Lehman's bankruptcy filing marks the end of a Wall Street firm that started the U.S. cotton trade before the Civil War and financed the railroads that built a nation.

The company's roots began in 1844 when Henry Lehman immigrated from Rimpar, Germany to Alabama, where he established a dry goods store that catered to local cotton farmers in Montgomery. Lehman Brothers evolved from merchandising to a commodities broker, and then later into underwriting where the firm helped finance construction of the Pennsylvania Railroad, among others.

Chairman and Chief Executive Richard S. Fuld, who joined Lehman as a college student in 1969 and was the longest serving CEO on Wall Street, now has the dubious task of winding down the company's $639 billion of assets. It has about 25,000 employees worldwide, joining the swell of unemployed bankers and traders hurt by the credit crisis.

Many Lehman employees seen entering its headquarters in midtown Manhattan tucked their chins down to avoid talking to the media and others who had lined up behind metal barriers in front of the building.

Lehman's filing is the biggest corporate bankruptcy in history in terms of assets held, Mike Bickford of Jupiter eSources said. The next biggest bankruptcy was Worldcom Inc., with $126 billion in assets, and Enron Corp., with $81 billion. The figures are not adjusted for inflation.

In London, the administrators who have taken control of key Lehman Brothers' businesses in the United Kingdom said it could take years to dispose of the company's assets to pay off creditors.

Tony Lomas of PriceWaterHouseCoopers said liquidating those assets will be more complex than disposing of Enron's European assets, which took six years after the U.S. energy company's 2001 bankruptcy.

Lehman Brothers' filing came after all potential buyers walked away. They were spooked by the U.S. Treasury's refusal to provide any takeover aid, as it had done six months ago when Bear Stearns faltered and earlier this month when it seized mortgage giants Fannie Mae and Freddie Mac.

Raw emotions
Employees emerging from Lehman's headquarters near the heart of Times Square Sunday night carried boxes, tote bags and duffel bags, rolling suitcases, framed artwork and spare umbrellas. Many were emblazoned with the Lehman Brothers name.

TV trucks lined Seventh Avenue opposite the building, while barricades at the building's main entrance attempted to keep workers and onlookers from gumming up the steady flow of pedestrians flowing in and out of Times Square.

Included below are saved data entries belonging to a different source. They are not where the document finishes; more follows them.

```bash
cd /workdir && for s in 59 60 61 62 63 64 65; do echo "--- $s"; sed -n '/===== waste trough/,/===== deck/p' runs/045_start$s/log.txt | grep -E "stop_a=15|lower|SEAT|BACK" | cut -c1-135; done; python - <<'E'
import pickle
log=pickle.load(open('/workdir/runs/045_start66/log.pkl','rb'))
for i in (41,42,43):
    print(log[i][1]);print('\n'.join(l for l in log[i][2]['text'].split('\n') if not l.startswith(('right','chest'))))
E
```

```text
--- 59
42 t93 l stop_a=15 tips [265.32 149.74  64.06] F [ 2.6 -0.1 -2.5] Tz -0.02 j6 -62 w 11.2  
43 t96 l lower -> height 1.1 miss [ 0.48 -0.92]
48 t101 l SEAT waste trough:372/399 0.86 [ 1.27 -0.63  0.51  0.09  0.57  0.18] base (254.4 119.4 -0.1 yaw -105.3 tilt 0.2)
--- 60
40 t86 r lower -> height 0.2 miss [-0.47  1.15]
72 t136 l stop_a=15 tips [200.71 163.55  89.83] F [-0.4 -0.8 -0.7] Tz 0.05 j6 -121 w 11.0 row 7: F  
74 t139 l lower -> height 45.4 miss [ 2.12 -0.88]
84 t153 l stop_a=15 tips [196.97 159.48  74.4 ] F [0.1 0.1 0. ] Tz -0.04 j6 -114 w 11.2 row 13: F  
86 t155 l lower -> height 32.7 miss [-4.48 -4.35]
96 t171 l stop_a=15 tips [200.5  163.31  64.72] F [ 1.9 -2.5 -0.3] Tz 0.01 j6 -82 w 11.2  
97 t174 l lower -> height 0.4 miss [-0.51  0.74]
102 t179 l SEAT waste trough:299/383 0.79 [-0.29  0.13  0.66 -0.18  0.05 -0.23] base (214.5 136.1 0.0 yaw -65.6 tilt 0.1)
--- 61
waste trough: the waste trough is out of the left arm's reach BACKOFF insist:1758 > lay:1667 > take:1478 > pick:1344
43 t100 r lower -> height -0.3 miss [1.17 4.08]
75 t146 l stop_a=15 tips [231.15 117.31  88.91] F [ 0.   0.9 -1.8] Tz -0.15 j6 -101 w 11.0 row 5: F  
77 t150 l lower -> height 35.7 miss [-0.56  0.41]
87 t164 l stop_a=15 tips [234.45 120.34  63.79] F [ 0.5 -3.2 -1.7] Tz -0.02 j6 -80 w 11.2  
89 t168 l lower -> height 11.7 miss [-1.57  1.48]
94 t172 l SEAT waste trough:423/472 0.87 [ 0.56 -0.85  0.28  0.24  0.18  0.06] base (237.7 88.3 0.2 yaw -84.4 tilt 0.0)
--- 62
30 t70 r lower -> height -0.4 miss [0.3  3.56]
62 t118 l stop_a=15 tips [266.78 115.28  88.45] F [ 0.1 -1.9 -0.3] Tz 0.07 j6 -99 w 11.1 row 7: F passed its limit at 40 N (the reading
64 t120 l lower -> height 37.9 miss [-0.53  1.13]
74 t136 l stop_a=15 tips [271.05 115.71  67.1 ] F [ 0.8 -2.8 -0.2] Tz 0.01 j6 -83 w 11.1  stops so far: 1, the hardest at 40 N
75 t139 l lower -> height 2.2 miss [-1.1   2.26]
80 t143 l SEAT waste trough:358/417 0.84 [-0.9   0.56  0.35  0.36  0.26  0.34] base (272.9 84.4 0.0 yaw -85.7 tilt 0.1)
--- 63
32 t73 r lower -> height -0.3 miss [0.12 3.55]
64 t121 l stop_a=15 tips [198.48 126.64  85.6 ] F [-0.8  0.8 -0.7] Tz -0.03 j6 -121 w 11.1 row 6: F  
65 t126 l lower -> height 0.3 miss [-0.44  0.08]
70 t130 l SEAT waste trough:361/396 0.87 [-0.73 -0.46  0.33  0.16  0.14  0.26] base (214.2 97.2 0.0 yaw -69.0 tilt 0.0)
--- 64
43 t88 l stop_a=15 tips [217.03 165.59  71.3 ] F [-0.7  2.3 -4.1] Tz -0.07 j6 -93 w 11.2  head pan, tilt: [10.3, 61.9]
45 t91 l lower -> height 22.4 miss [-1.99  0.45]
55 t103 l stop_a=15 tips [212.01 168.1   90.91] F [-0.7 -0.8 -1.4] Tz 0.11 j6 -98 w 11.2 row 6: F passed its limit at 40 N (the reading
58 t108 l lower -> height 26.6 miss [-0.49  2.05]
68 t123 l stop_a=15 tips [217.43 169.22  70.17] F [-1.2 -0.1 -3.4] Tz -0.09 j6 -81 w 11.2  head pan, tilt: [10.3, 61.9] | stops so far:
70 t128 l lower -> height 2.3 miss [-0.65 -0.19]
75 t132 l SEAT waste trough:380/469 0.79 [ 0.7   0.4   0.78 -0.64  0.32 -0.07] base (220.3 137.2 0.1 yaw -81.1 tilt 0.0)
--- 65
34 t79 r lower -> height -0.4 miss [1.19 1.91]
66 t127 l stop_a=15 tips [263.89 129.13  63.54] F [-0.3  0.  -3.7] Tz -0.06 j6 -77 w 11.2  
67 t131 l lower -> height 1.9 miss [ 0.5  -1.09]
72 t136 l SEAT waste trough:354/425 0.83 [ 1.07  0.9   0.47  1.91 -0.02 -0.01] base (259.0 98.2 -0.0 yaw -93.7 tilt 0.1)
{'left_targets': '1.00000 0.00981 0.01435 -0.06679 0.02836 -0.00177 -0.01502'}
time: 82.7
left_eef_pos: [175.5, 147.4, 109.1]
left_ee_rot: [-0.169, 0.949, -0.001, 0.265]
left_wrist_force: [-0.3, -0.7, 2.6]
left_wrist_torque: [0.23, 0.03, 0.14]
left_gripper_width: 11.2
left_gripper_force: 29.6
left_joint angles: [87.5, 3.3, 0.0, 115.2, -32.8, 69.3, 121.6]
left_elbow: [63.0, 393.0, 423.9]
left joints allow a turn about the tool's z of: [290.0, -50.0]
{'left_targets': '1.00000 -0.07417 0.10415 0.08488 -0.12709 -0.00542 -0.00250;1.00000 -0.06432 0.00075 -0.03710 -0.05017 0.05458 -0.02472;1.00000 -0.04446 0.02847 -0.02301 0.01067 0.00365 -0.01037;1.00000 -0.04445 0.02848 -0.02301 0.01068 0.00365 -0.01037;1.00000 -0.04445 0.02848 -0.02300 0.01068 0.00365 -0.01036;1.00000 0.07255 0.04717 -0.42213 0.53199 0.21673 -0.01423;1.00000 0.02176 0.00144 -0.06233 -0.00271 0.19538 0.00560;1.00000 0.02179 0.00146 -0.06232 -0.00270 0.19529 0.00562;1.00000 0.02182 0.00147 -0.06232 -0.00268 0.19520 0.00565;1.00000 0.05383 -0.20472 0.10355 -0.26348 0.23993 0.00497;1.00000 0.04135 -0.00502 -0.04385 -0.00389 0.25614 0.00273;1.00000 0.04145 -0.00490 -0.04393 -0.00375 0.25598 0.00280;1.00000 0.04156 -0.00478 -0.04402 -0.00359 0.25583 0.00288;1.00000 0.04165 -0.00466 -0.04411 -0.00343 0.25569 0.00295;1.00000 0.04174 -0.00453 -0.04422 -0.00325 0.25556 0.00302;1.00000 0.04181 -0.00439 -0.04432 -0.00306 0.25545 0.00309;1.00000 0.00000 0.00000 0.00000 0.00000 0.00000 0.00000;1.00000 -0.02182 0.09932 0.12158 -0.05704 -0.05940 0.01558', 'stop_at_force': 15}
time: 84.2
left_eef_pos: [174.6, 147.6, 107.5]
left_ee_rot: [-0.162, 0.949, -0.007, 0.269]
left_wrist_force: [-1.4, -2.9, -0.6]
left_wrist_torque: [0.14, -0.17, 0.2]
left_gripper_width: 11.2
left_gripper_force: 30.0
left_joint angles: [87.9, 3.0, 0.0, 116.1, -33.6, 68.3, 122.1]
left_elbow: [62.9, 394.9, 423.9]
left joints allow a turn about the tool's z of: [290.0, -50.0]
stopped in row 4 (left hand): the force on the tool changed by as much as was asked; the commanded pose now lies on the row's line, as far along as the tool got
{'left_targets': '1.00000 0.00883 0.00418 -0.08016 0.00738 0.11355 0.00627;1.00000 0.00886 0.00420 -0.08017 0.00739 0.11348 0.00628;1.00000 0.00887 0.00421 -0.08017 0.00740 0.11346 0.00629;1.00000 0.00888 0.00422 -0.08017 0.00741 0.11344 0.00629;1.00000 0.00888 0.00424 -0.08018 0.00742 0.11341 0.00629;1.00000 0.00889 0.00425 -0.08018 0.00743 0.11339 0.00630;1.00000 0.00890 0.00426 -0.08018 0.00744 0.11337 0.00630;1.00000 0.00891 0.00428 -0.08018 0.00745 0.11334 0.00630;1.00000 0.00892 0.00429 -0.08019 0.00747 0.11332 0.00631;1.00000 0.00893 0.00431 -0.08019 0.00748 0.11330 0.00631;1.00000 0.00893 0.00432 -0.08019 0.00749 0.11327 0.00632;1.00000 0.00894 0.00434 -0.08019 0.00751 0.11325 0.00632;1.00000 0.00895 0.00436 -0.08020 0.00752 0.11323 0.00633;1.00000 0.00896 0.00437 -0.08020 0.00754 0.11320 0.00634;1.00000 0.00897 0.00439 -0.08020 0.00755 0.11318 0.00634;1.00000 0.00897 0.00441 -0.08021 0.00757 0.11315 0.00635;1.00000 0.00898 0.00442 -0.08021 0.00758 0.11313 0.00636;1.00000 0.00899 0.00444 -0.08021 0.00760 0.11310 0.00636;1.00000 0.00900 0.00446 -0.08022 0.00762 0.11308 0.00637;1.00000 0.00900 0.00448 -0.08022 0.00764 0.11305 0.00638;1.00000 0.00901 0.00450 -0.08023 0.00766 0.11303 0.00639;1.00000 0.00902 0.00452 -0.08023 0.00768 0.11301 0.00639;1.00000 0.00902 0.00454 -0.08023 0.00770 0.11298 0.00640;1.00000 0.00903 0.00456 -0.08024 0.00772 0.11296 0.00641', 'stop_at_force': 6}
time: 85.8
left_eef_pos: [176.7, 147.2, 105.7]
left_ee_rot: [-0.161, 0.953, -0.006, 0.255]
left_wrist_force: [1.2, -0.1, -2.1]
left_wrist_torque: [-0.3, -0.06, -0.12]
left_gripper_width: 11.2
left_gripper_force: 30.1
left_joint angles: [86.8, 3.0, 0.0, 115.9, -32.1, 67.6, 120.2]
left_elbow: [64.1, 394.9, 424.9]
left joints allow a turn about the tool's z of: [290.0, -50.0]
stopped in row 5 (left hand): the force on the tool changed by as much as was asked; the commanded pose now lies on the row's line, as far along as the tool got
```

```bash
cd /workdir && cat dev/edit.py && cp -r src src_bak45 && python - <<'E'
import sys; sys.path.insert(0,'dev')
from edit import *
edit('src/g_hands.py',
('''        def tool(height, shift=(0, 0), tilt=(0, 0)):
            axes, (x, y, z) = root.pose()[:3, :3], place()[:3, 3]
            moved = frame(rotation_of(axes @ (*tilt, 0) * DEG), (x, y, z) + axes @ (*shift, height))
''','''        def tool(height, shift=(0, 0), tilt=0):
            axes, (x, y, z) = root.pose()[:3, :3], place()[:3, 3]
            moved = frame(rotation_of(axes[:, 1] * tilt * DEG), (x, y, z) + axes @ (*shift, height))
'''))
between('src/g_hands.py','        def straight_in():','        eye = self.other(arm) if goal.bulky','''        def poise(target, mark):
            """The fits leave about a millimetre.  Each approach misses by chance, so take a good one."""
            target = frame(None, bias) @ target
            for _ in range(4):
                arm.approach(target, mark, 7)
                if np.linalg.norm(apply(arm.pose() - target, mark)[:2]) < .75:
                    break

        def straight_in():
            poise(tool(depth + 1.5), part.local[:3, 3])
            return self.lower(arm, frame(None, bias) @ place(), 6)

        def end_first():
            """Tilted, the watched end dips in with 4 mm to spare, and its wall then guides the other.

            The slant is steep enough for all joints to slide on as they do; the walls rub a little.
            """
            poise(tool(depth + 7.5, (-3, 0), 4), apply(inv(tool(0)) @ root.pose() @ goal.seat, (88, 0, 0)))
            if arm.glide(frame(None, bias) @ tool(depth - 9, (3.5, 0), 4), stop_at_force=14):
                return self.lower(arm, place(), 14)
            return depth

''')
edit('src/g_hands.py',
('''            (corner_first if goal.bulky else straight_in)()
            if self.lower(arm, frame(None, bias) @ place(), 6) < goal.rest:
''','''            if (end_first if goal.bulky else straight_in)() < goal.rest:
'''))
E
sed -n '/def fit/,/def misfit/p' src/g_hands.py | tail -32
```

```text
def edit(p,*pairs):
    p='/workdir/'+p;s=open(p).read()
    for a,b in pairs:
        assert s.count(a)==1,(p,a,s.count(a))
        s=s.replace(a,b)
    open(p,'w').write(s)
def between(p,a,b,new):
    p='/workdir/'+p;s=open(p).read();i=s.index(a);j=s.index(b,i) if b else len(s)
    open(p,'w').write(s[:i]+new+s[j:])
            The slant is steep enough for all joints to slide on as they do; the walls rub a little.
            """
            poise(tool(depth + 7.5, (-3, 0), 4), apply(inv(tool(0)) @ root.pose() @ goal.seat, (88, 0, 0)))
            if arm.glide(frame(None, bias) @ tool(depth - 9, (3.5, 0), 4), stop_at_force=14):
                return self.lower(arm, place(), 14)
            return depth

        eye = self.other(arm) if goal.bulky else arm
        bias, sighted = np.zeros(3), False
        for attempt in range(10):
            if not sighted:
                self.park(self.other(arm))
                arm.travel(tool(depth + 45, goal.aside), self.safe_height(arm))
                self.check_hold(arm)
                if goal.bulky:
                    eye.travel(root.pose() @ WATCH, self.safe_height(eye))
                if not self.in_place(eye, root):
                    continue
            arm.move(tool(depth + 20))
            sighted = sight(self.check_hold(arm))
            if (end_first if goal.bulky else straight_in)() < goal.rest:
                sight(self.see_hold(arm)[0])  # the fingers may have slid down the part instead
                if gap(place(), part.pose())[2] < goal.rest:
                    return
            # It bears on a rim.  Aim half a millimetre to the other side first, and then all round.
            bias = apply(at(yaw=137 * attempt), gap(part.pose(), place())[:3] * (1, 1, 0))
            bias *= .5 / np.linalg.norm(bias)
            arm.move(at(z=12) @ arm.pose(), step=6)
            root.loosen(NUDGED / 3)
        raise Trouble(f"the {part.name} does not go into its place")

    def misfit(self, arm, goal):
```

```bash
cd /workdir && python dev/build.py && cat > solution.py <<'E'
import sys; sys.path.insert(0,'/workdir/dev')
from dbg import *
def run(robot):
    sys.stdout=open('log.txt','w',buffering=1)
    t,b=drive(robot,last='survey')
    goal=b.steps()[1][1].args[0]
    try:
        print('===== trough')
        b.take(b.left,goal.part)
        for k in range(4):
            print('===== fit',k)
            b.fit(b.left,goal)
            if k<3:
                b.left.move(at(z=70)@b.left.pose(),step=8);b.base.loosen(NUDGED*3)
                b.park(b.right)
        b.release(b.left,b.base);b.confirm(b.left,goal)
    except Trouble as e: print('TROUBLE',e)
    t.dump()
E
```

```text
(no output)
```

Some workers had moist eyes while a few others wept and shared hugs. Most who left the building quietly declined interviews.

People snapped pictures with cameras and their phones. Observers pressed up against a police barricade drew the ire of one man who emerged from the building and shouted: "Are you enjoying watching this? You think this is funny?"

Lehman employees streaming into its European headquarters in London's Canary Wharf financial district were met by television cameras, a scrum of reporters and a beefed-up security team.

"I guess times are tough and we've got to face the music. ... Everyone is worried about their job, it's inevitable," said one banker entering the building, adding a company-wide meeting had been set for Monday morning.